Clemens Riegler, Julian Mutter, Hakan Kayal (Università di Würzburg, Germania)

Un ritorno alle pale rotanti per esplorare altri mondi

Nell’immaginario collettivo, l’atterraggio su un altro pianeta avviene tramite spettacolari razzi che rallentano la discesa, come accade nelle missioni della NASA su Marte. Ma cosa succederebbe se si potesse atterrare senza usare carburante, come fanno gli elicotteri in caso di emergenza? Questa è la domanda che si sono posti tre ricercatori tedeschi, proponendo una tecnologia sorprendentemente “leggera”: l’autorotazione.

Atterrare senza carburante

L’autorotazione è un principio ben noto nell’aeronautica: quando un elicottero perde potenza, le pale continuano a girare spinte dall’aria in risalita, permettendo un atterraggio controllato. Lo studio propone di adattare questo meccanismo per veicoli spaziali, dotandoli di pale pieghevoli o gonfiabili che si aprono durante la discesa, sfruttando l’atmosfera del pianeta per rallentare e manovrare.

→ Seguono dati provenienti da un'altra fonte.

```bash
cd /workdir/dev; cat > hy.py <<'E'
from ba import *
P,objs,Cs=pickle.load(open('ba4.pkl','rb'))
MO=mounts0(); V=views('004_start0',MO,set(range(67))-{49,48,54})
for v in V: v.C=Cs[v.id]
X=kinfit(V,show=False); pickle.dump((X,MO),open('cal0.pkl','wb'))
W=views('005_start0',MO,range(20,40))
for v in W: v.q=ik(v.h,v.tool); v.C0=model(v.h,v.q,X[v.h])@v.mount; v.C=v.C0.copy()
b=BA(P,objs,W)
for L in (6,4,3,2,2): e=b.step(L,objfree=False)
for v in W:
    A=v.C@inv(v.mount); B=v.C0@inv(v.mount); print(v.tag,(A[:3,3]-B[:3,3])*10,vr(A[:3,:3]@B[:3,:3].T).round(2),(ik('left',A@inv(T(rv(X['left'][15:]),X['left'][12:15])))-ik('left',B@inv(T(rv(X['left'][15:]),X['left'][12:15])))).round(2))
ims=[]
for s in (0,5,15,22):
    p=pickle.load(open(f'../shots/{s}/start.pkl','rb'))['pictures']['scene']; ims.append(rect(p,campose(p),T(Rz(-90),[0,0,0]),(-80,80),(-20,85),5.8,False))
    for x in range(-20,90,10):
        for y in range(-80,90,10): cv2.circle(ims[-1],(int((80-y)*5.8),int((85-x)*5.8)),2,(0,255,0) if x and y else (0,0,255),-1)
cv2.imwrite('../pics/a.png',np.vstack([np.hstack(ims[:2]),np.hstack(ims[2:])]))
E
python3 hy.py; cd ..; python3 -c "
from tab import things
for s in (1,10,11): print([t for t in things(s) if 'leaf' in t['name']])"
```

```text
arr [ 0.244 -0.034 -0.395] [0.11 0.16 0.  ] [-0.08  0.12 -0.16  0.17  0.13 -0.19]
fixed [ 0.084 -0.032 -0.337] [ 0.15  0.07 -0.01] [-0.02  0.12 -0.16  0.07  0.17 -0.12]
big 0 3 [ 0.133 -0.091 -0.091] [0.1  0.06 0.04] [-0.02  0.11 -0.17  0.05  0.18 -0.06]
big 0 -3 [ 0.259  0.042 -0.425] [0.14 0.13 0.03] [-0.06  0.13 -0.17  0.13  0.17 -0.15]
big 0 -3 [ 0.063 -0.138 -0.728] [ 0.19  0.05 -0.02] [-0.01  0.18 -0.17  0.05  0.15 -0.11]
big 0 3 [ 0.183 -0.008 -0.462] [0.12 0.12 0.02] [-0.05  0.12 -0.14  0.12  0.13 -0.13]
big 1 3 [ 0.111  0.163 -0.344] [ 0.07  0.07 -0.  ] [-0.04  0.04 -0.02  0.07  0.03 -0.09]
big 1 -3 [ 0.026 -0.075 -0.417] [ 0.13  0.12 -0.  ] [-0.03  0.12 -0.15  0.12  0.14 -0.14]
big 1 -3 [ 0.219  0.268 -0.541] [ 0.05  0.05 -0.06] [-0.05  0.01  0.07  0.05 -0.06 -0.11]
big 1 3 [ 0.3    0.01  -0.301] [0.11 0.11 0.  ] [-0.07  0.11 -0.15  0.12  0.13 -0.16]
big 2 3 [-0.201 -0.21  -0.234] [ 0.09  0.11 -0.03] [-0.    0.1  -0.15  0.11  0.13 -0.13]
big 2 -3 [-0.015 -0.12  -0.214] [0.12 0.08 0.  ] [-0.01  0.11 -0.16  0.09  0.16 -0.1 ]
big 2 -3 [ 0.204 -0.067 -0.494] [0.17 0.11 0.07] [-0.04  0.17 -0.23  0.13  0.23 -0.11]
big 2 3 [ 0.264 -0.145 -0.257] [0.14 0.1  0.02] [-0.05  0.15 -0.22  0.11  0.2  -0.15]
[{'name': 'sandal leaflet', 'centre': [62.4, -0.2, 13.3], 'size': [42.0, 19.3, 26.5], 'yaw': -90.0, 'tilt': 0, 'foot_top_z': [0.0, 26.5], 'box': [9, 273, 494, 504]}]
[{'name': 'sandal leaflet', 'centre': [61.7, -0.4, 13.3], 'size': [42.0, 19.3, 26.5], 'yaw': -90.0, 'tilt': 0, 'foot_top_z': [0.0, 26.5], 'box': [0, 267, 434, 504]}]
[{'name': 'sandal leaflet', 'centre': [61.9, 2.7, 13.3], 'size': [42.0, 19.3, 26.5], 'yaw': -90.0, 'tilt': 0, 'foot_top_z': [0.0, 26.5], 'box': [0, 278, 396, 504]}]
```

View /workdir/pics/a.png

Il confronto: autorotazione vs propulsione

Utilizzando simulazioni fisiche dettagliate, gli autori hanno confrontato l’efficienza dei due sistemi in ambienti diversi: Terra, Marte, Titano (luna di Saturno) e Venere. Il modello considera una sonda di 1000 kg, con condizioni realistiche per gravità e atmosfera. Ecco cosa è emerso:

  • Sulla Terra e su Venere, l’autorotazione ha battuto la propulsione: ha raggiunto distanze fino a 2 km senza usare carburante, mentre i razzi esaurivano il propellente ben prima del traguardo.
  • Su Marte, l’atmosfera troppo rarefatta penalizza l’autorotazione, che non riesce a rallentare abbastanza. Qui i razzi restano la soluzione migliore.
  • Su Titano, entrambi i sistemi funzionano bene, ma l’autorotazione potrebbe offrire maggiore autonomia partendo da quote più elevate.

Una questione di atmosfera

Il vantaggio principale dell’autorotazione è il risparmio di massa: niente serbatoi, niente propellente, più spazio per strumenti scientifici. Ma funziona solo se c’è abbastanza atmosfera da “spingere” le pale. Per questo, l’idea è particolarmente promettente su pianeti con aria densa, come Venere e Titano.

Prospettive future: più scienza, meno carburante

I ricercatori vedono nell’autorotazione una via da esplorare per le future missioni, in particolare quelle scientifiche che non richiedono grandi carichi. Tra le sfide da affrontare: sviluppare rotori adattabili a diversi ambienti, migliorare i sistemi di controllo e testare l’apertura automatica delle pale in condizioni estreme.

Uno degli obiettivi futuri è aumentare l’altitudine di partenza: se oggi le simulazioni si fermano a 1 km dal suolo, in futuro si potrebbe estendere la discesa a decine di chilometri, moltiplicando la distanza coperta senza carburante.